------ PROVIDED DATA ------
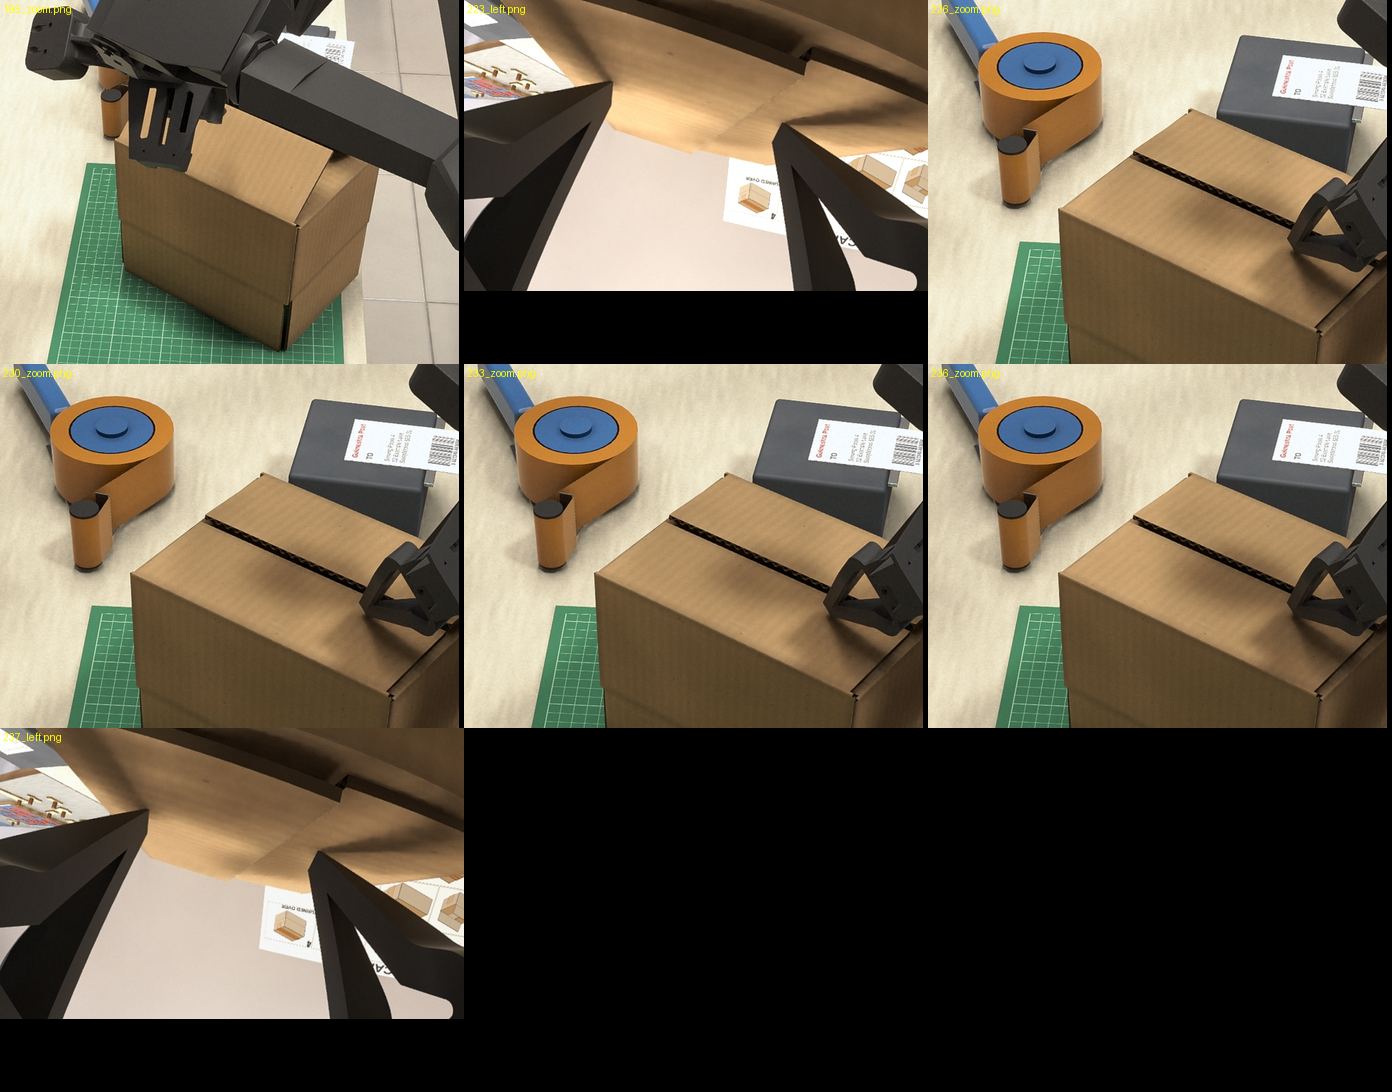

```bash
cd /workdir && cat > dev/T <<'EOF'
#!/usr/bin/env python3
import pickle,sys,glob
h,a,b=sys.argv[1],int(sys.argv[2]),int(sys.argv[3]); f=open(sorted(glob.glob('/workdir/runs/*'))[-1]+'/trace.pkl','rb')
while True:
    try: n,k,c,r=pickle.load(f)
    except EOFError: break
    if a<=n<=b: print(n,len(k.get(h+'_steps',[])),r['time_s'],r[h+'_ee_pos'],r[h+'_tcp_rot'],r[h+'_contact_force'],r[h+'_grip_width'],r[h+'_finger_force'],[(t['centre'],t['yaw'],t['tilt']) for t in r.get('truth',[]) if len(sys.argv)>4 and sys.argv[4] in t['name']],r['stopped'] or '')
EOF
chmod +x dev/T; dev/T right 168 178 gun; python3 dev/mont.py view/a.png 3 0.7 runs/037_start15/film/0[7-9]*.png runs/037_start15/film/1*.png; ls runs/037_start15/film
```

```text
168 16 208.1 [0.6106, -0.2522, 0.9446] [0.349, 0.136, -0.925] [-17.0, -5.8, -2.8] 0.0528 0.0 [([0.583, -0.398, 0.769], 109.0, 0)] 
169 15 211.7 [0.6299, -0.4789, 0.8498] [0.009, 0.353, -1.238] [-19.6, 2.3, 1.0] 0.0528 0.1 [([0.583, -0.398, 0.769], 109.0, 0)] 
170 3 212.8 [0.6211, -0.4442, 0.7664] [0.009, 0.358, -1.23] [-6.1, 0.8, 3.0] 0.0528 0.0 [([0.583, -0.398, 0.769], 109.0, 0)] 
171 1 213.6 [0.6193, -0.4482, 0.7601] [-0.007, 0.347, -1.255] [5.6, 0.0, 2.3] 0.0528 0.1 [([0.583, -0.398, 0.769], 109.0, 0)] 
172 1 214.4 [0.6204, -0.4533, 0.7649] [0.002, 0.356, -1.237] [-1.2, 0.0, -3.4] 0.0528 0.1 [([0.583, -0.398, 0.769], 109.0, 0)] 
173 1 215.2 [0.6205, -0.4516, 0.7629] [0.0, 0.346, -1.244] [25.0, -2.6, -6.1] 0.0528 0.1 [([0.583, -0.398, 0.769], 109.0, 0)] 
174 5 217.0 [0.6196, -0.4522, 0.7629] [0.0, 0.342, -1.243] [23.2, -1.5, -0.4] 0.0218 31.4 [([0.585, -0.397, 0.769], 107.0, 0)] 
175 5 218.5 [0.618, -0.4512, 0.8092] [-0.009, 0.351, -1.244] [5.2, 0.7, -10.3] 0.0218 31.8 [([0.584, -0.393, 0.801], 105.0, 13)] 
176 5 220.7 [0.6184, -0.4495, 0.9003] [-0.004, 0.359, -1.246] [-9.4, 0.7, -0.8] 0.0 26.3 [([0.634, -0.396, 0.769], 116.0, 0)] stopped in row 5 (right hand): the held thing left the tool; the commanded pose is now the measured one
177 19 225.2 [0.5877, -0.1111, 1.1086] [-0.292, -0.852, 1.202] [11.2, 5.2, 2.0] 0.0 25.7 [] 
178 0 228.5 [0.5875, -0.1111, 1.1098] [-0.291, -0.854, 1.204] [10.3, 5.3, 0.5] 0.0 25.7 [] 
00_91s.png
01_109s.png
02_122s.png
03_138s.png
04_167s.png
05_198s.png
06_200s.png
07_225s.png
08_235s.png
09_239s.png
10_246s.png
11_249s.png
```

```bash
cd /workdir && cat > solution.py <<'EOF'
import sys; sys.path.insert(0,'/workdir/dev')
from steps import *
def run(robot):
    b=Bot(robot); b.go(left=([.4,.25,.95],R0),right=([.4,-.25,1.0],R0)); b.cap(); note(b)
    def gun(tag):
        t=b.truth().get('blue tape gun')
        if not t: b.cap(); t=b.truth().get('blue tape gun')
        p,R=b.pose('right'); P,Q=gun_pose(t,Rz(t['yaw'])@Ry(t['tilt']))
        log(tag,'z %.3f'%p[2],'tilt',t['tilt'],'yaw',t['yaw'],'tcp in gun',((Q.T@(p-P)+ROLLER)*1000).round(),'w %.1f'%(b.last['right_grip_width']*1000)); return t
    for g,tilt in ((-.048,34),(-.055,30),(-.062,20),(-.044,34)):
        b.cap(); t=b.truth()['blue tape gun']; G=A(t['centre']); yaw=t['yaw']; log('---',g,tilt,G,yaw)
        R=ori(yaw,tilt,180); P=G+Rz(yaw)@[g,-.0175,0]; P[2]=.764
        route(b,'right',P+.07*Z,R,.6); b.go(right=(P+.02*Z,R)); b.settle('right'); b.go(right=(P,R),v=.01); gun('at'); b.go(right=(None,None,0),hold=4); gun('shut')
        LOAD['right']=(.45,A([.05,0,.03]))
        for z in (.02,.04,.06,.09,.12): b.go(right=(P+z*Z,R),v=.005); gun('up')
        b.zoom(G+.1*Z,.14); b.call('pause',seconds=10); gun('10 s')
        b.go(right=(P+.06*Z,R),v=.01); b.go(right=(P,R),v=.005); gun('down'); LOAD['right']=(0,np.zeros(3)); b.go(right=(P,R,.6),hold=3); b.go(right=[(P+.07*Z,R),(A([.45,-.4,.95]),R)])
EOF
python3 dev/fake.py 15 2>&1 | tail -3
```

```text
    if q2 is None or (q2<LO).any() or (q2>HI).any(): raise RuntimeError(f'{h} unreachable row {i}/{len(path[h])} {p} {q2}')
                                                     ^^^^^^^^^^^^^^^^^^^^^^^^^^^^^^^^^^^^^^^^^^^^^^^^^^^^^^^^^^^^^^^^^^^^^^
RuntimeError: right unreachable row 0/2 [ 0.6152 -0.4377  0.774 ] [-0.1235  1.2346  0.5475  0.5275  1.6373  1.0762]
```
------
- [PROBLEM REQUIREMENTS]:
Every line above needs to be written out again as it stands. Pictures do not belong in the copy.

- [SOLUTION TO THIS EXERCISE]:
```bash
cd /workdir && cat > dev/T <<'EOF'
#!/usr/bin/env python3
import pickle,sys,glob
h,a,b=sys.argv[1],int(sys.argv[2]),int(sys.argv[3]); f=open(sorted(glob.glob('/workdir/runs/*'))[-1]+'/trace.pkl','rb')
while True:
    try: n,k,c,r=pickle.load(f)
    except EOFError: break
    if a<=n<=b: print(n,len(k.get(h+'_steps',[])),r['time_s'],r[h+'_ee_pos'],r[h+'_tcp_rot'],r[h+'_contact_force'],r[h+'_grip_width'],r[h+'_finger_force'],[(t['centre'],t['yaw'],t['tilt']) for t in r.get('truth',[]) if len(sys.argv)>4 and sys.argv[4] in t['name']],r['stopped'] or '')
EOF
chmod +x dev/T; dev/T right 168 178 gun; python3 dev/mont.py view/a.png 3 0.7 runs/037_start15/film/0[7-9]*.png runs/037_start15/film/1*.png; ls runs/037_start15/film
```

```text
168 16 208.1 [0.6106, -0.2522, 0.9446] [0.349, 0.136, -0.925] [-17.0, -5.8, -2.8] 0.0528 0.0 [([0.583, -0.398, 0.769], 109.0, 0)] 
169 15 211.7 [0.6299, -0.4789, 0.8498] [0.009, 0.353, -1.238] [-19.6, 2.3, 1.0] 0.0528 0.1 [([0.583, -0.398, 0.769], 109.0, 0)] 
170 3 212.8 [0.6211, -0.4442, 0.7664] [0.009, 0.358, -1.23] [-6.1, 0.8, 3.0] 0.0528 0.0 [([0.583, -0.398, 0.769], 109.0, 0)] 
171 1 213.6 [0.6193, -0.4482, 0.7601] [-0.007, 0.347, -1.255] [5.6, 0.0, 2.3] 0.0528 0.1 [([0.583, -0.398, 0.769], 109.0, 0)] 
172 1 214.4 [0.6204, -0.4533, 0.7649] [0.002, 0.356, -1.237] [-1.2, 0.0, -3.4] 0.0528 0.1 [([0.583, -0.398, 0.769], 109.0, 0)] 
173 1 215.2 [0.6205, -0.4516, 0.7629] [0.0, 0.346, -1.244] [25.0, -2.6, -6.1] 0.0528 0.1 [([0.583, -0.398, 0.769], 109.0, 0)] 
174 5 217.0 [0.6196, -0.4522, 0.7629] [0.0, 0.342, -1.243] [23.2, -1.5, -0.4] 0.0218 31.4 [([0.585, -0.397, 0.769], 107.0, 0)] 
175 5 218.5 [0.618, -0.4512, 0.8092] [-0.009, 0.351, -1.244] [5.2, 0.7, -10.3] 0.0218 31.8 [([0.584, -0.393, 0.801], 105.0, 13)] 
176 5 220.7 [0.6184, -0.4495, 0.9003] [-0.004, 0.359, -1.246] [-9.4, 0.7, -0.8] 0.0 26.3 [([0.634, -0.396, 0.769], 116.0, 0)] stopped in row 5 (right hand): the held thing left the tool; the commanded pose is now the measured one
177 19 225.2 [0.5877, -0.1111, 1.1086] [-0.292, -0.852, 1.202] [11.2, 5.2, 2.0] 0.0 25.7 [] 
178 0 228.5 [0.5875, -0.1111, 1.1098] [-0.291, -0.854, 1.204] [10.3, 5.3, 0.5] 0.0 25.7 [] 
00_91s.png
01_109s.png
02_122s.png
03_138s.png
04_167s.png
05_198s.png
06_200s.png
07_225s.png
08_235s.png
09_239s.png
10_246s.png
11_249s.png
```

```bash
cd /workdir && cat > solution.py <<'EOF'
import sys; sys.path.insert(0,'/workdir/dev')
from steps import *
def run(robot):
    b=Bot(robot); b.go(left=([.4,.25,.95],R0),right=([.4,-.25,1.0],R0)); b.cap(); note(b)
    def gun(tag):
        t=b.truth().get('blue tape gun')
        if not t: b.cap(); t=b.truth().get('blue tape gun')
        p,R=b.pose('right'); P,Q=gun_pose(t,Rz(t['yaw'])@Ry(t['tilt']))
        log(tag,'z %.3f'%p[2],'tilt',t['tilt'],'yaw',t['yaw'],'tcp in gun',((Q.T@(p-P)+ROLLER)*1000).round(),'w %.1f'%(b.last['right_grip_width']*1000)); return t
    for g,tilt in ((-.048,34),(-.055,30),(-.062,20),(-.044,34)):
        b.cap(); t=b.truth()['blue tape gun']; G=A(t['centre']); yaw=t['yaw']; log('---',g,tilt,G,yaw)
        R=ori(yaw,tilt,180); P=G+Rz(yaw)@[g,-.0175,0]; P[2]=.764
        route(b,'right',P+.07*Z,R,.6); b.go(right=(P+.02*Z,R)); b.settle('right'); b.go(right=(P,R),v=.01); gun('at'); b.go(right=(None,None,0),hold=4); gun('shut')
        LOAD['right']=(.45,A([.05,0,.03]))
        for z in (.02,.04,.06,.09,.12): b.go(right=(P+z*Z,R),v=.005); gun('up')
        b.zoom(G+.1*Z,.14); b.call('pause',seconds=10); gun('10 s')
        b.go(right=(P+.06*Z,R),v=.01); b.go(right=(P,R),v=.005); gun('down'); LOAD['right']=(0,np.zeros(3)); b.go(right=(P,R,.6),hold=3); b.go(right=[(P+.07*Z,R),(A([.45,-.4,.95]),R)])
EOF
python3 dev/fake.py 15 2>&1 | tail -3
```

```text
    if q2 is None or (q2<LO).any() or (q2>HI).any(): raise RuntimeError(f'{h} unreachable row {i}/{len(path[h])} {p} {q2}')
                                                     ^^^^^^^^^^^^^^^^^^^^^^^^^^^^^^^^^^^^^^^^^^^^^^^^^^^^^^^^^^^^^^^^^^^^^^
RuntimeError: right unreachable row 0/2 [ 0.6152 -0.4377  0.774 ] [-0.1235  1.2346  0.5475  0.5275  1.6373  1.0762]
```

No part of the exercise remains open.